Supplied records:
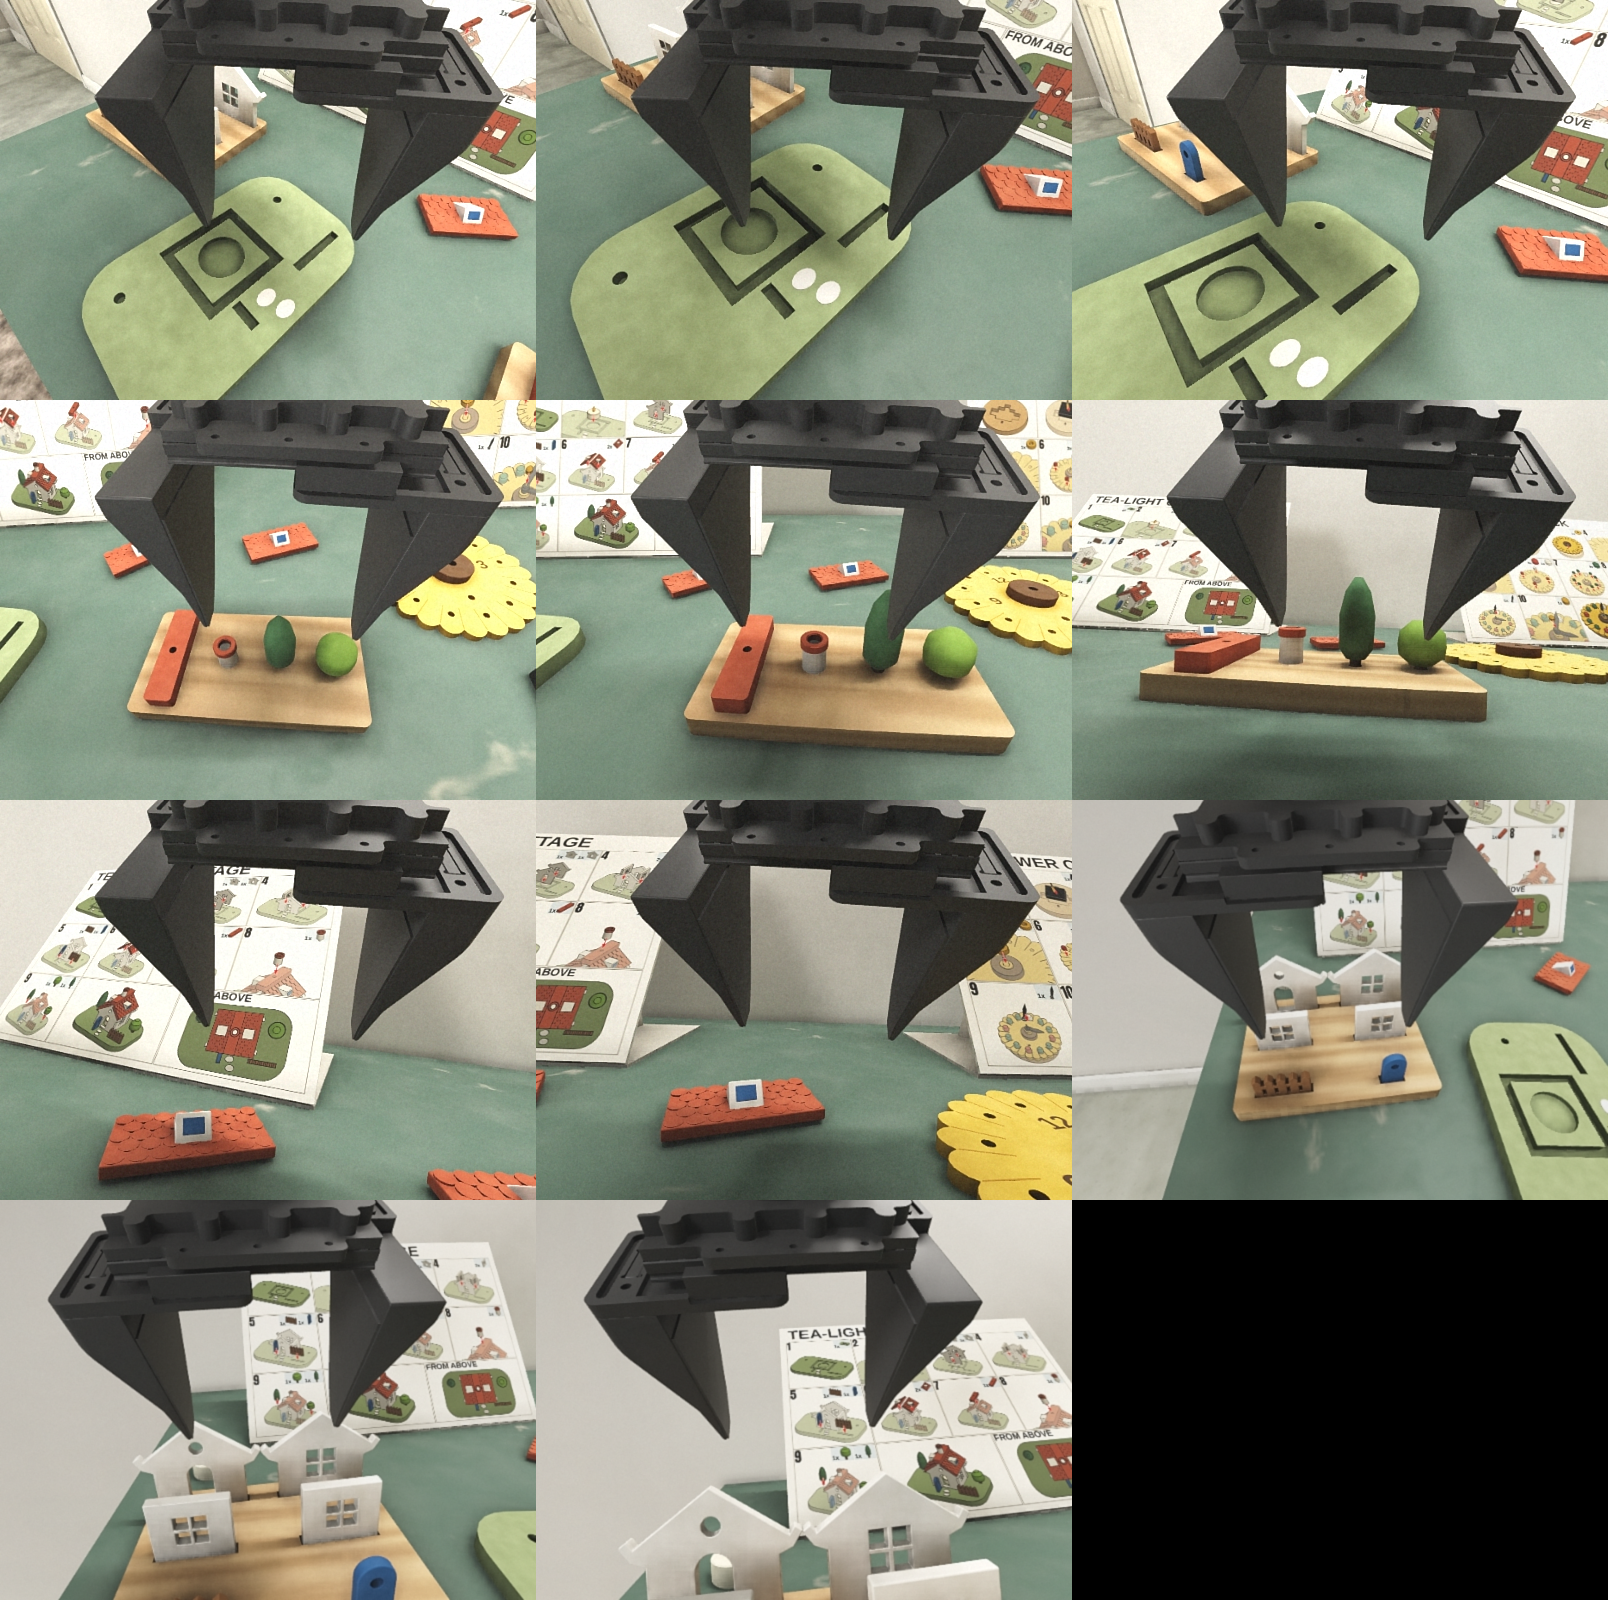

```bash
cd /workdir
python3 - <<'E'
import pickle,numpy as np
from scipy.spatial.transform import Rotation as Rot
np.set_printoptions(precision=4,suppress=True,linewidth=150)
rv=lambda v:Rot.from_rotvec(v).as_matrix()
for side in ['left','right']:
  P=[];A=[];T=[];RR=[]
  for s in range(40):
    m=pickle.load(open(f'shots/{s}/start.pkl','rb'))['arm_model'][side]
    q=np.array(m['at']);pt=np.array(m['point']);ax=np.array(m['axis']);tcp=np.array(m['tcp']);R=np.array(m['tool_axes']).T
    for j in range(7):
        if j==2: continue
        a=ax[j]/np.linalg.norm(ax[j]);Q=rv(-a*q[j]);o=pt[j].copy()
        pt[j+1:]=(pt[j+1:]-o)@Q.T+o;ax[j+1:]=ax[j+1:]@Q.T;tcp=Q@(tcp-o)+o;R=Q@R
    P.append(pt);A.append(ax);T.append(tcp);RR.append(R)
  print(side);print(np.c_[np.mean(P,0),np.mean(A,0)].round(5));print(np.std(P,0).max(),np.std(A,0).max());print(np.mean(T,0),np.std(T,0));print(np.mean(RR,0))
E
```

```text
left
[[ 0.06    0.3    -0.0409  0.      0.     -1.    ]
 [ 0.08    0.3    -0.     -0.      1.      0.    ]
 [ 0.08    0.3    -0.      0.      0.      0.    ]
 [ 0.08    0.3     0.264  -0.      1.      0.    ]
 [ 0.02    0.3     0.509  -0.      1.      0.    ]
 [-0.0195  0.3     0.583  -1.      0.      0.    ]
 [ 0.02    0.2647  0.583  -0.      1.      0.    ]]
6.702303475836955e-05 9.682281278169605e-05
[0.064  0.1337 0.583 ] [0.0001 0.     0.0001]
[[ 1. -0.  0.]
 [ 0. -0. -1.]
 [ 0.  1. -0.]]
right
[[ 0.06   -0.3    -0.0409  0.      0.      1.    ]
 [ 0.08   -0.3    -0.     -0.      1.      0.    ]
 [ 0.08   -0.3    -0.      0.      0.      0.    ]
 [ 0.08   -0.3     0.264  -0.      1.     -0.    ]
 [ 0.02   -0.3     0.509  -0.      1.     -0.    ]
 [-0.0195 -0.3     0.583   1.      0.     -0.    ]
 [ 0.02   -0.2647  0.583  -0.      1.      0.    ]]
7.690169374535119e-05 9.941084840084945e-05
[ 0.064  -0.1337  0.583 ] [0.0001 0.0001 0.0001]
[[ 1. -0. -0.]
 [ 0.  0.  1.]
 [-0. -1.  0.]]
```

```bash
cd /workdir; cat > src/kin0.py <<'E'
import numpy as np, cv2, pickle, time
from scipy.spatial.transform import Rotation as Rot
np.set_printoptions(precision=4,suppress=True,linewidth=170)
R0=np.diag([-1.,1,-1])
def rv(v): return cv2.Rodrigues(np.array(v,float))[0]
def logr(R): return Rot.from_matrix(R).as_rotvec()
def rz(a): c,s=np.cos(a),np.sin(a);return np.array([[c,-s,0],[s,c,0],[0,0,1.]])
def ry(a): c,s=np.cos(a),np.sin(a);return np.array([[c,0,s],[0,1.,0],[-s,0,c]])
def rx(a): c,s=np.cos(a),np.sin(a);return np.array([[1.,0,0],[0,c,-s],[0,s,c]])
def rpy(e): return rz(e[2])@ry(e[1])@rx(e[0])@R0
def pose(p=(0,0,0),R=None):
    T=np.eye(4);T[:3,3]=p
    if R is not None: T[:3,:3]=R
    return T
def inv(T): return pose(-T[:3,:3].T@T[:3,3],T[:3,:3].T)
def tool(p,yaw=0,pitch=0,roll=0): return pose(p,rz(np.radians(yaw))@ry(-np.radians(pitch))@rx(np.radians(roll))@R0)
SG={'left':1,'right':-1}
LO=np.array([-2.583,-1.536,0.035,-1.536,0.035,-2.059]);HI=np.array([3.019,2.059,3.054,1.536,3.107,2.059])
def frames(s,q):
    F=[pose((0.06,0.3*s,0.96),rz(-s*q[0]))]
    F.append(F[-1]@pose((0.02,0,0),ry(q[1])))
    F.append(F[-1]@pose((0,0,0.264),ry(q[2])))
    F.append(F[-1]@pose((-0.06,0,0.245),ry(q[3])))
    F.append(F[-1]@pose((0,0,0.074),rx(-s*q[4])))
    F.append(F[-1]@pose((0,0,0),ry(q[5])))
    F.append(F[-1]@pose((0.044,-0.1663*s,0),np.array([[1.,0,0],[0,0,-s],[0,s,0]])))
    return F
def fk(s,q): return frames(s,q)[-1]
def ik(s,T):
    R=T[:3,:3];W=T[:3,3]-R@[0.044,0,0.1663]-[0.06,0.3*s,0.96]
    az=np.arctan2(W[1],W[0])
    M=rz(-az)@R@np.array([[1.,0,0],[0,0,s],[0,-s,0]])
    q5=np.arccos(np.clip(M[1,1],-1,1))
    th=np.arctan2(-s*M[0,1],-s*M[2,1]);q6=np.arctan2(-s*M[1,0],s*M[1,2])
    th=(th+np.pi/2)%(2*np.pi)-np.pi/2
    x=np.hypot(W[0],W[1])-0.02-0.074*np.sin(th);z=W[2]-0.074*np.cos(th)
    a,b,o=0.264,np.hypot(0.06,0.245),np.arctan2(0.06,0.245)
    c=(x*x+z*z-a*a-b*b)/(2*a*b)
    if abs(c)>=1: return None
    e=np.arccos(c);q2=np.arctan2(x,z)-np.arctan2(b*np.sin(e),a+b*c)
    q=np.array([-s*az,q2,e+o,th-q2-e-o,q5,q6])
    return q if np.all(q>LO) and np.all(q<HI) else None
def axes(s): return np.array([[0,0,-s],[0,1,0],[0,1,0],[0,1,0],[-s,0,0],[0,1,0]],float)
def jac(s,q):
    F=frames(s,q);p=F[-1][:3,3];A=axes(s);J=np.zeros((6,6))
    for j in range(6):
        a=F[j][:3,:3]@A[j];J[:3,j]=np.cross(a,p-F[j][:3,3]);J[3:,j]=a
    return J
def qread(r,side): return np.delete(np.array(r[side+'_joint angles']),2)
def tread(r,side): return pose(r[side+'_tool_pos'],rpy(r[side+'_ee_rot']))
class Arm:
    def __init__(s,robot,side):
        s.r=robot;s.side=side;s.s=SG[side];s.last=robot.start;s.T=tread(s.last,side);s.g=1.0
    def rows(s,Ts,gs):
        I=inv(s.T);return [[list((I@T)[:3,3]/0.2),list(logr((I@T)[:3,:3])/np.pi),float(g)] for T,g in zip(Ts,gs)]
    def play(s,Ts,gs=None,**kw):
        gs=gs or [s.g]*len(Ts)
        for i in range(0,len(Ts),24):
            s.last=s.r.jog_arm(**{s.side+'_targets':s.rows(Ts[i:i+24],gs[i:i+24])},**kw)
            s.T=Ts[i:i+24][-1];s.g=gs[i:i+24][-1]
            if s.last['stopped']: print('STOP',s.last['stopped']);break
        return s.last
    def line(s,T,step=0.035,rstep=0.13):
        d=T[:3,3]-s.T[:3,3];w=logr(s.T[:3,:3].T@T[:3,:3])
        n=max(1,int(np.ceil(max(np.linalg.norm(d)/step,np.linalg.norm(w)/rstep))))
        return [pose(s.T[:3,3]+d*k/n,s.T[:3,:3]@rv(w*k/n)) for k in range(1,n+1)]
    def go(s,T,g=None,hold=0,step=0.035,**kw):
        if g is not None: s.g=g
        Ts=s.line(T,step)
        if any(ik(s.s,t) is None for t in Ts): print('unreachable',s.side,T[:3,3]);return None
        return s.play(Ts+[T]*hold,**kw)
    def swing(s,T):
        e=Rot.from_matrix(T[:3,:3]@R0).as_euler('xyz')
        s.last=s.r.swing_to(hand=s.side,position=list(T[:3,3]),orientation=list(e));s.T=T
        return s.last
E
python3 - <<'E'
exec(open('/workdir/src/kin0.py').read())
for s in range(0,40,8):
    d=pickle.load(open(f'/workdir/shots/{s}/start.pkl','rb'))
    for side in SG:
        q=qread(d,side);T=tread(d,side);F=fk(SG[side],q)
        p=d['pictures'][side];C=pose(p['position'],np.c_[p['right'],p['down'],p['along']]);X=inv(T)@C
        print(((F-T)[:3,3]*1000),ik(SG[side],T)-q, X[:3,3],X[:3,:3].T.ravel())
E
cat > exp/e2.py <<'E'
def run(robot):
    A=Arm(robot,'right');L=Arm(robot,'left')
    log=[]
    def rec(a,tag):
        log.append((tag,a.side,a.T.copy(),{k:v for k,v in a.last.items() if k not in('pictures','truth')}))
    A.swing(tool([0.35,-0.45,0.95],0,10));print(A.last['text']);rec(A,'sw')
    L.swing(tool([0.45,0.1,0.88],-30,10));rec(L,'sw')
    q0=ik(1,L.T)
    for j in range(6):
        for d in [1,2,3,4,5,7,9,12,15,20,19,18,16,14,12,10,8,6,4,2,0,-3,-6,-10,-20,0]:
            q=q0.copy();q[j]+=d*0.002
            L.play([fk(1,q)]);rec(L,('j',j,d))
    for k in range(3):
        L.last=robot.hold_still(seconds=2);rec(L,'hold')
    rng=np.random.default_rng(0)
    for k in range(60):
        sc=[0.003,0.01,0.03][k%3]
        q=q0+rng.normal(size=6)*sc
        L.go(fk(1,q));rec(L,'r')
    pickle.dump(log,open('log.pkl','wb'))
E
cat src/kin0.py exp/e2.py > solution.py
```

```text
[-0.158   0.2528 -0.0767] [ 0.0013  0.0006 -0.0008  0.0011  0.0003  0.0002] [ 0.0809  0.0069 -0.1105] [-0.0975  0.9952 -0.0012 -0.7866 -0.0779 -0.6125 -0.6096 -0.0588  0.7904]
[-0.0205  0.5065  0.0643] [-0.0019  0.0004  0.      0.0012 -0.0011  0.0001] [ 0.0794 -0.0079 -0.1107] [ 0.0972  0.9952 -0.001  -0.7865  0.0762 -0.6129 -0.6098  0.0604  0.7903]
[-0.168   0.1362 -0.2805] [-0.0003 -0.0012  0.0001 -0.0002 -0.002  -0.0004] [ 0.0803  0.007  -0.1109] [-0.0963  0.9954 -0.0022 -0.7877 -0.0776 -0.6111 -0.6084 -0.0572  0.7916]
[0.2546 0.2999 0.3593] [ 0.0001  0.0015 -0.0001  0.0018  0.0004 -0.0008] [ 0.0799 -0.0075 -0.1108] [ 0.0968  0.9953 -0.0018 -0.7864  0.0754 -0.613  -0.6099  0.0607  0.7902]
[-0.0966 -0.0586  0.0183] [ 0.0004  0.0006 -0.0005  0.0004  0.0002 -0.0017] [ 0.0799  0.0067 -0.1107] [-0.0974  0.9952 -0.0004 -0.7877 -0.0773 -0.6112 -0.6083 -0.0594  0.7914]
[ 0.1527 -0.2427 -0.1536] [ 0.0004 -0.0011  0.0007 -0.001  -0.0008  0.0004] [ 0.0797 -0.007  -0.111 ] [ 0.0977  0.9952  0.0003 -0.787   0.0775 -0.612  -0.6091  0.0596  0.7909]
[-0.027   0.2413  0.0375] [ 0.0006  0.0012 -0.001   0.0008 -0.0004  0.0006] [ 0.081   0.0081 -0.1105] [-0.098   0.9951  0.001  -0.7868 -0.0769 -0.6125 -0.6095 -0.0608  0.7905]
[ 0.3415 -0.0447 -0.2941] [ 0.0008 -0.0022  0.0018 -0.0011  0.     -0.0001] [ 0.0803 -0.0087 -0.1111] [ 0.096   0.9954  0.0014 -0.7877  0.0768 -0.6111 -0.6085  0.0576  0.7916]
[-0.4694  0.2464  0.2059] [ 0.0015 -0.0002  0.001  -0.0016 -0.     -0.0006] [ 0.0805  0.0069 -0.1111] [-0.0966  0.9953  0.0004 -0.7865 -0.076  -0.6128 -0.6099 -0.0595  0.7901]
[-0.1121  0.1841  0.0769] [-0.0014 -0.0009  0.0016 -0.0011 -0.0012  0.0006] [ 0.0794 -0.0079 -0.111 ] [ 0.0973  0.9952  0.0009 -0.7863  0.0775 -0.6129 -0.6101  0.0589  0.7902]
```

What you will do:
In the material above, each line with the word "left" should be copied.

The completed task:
for side in ['left','right']:
left
SG={'left':1,'right':-1}
    A=Arm(robot,'right');L=Arm(robot,'left')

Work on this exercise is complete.